Point de départ de la prescription

Le point de départ de la prescription CMR, en cas de perte totale, est décalé de trente voire soixante jours. Illustration.

Assigné après constat de la disparition d’un lot de produits chocolatés expédié d’Allemagne en France, un transporteur contractuel entend se prévaloir de la prescription.

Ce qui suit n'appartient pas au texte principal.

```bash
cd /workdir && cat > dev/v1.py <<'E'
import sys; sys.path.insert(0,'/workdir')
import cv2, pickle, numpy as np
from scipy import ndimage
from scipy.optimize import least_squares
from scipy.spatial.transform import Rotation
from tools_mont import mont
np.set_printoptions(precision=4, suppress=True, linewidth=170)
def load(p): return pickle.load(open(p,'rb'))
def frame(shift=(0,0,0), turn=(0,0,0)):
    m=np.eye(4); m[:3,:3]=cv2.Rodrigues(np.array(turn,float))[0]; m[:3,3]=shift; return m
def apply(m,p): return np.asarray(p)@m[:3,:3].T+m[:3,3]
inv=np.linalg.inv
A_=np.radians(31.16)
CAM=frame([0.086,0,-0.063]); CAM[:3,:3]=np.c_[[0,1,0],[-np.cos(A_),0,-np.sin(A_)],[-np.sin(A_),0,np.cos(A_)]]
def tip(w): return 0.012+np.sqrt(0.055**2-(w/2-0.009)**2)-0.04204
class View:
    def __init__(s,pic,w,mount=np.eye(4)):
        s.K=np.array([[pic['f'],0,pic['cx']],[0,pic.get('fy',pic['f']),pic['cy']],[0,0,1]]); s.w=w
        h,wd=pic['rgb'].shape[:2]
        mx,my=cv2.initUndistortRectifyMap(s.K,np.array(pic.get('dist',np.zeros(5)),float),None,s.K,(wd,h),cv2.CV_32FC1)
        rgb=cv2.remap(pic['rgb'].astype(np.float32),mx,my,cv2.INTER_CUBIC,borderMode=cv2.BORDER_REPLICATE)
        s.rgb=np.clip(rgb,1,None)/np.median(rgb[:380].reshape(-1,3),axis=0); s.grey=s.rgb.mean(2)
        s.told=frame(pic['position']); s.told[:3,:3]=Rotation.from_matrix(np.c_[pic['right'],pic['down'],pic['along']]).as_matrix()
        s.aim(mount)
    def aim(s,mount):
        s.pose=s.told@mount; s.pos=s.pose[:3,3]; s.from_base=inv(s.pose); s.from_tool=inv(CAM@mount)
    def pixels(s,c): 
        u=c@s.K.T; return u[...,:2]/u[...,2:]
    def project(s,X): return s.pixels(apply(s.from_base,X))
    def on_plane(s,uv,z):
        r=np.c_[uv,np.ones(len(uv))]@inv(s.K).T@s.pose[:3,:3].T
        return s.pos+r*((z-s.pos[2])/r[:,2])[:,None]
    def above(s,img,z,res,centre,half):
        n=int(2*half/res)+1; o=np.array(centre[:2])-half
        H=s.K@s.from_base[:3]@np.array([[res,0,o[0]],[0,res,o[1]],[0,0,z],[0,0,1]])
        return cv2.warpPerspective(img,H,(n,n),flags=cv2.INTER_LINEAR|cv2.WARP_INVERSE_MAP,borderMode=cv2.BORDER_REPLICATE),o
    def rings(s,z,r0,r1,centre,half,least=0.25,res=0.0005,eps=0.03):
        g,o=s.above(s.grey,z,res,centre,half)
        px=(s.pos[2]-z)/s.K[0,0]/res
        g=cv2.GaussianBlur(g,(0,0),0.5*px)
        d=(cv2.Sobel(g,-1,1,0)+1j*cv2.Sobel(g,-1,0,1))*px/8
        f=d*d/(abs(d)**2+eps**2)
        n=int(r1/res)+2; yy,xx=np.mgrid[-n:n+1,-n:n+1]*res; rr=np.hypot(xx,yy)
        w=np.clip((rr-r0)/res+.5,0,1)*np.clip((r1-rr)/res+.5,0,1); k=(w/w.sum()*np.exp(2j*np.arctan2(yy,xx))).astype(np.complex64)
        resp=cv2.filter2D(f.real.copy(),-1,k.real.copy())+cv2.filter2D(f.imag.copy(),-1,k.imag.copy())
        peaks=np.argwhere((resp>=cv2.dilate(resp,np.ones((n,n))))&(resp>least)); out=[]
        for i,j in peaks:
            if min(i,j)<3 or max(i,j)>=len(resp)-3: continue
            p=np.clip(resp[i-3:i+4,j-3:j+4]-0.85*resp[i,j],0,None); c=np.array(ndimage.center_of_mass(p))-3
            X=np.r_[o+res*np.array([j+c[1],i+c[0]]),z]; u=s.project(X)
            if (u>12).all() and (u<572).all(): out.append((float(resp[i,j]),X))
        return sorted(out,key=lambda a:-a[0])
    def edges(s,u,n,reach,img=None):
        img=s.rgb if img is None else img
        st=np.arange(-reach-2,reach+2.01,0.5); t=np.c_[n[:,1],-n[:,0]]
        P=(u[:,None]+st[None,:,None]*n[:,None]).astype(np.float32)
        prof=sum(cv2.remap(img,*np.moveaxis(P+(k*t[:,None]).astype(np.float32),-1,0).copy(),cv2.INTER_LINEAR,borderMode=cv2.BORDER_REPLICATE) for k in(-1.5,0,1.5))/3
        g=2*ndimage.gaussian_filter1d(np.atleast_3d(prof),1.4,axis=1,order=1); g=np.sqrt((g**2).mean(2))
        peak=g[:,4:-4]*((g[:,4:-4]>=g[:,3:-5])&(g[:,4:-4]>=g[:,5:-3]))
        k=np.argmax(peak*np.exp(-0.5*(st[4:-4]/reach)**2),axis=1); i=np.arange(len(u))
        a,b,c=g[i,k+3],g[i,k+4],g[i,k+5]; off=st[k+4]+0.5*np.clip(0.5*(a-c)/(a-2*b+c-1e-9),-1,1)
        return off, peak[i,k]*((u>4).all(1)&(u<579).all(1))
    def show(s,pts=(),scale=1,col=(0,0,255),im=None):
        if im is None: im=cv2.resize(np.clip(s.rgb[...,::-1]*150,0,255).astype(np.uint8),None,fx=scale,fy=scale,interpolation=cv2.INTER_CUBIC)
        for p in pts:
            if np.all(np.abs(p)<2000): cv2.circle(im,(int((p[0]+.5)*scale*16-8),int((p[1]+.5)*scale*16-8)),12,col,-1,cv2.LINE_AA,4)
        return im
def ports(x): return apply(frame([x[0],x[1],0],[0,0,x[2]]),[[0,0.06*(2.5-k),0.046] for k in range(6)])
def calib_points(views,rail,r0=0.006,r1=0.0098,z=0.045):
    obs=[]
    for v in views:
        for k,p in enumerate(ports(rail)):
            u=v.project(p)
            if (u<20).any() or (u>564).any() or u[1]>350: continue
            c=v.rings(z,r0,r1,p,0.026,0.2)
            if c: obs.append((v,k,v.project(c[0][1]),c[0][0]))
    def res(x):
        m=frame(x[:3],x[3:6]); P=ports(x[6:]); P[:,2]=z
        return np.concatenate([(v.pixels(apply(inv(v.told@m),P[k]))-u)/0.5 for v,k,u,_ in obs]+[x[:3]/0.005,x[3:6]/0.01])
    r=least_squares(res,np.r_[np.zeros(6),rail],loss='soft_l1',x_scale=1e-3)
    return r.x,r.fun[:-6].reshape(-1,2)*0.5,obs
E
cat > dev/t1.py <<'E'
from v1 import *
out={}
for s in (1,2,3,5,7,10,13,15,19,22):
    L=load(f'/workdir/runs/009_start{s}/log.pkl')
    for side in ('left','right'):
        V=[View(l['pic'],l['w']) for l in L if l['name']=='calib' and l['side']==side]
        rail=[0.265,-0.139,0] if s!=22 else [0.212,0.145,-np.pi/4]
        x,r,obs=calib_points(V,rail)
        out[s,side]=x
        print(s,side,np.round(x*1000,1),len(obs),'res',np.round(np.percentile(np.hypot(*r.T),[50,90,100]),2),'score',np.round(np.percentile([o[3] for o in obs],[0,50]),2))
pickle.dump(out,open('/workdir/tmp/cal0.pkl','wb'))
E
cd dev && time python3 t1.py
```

En effet, l’action a été engagée près de quatorze mois après l’exécution du transport litigieux or, une facture commerciale du vendeur à son client fait état d’une date de livraison – date de livraison qui, au sens de la CMR, fait courir le délai annal de prescription 30 jours après son terme. Les juges ne l’entendent pas ainsi, cette date de livraison relevant exclusivement du contrat de vente et ne liant en aucune manière les parties au contrat de transport. Dès lors, le transporteur ne pouvait s'en prévaloir et, la prescription ayant commencé son cours le soixantième jour suivant la prise en charge de la marchandise, l’action se révélait recevable.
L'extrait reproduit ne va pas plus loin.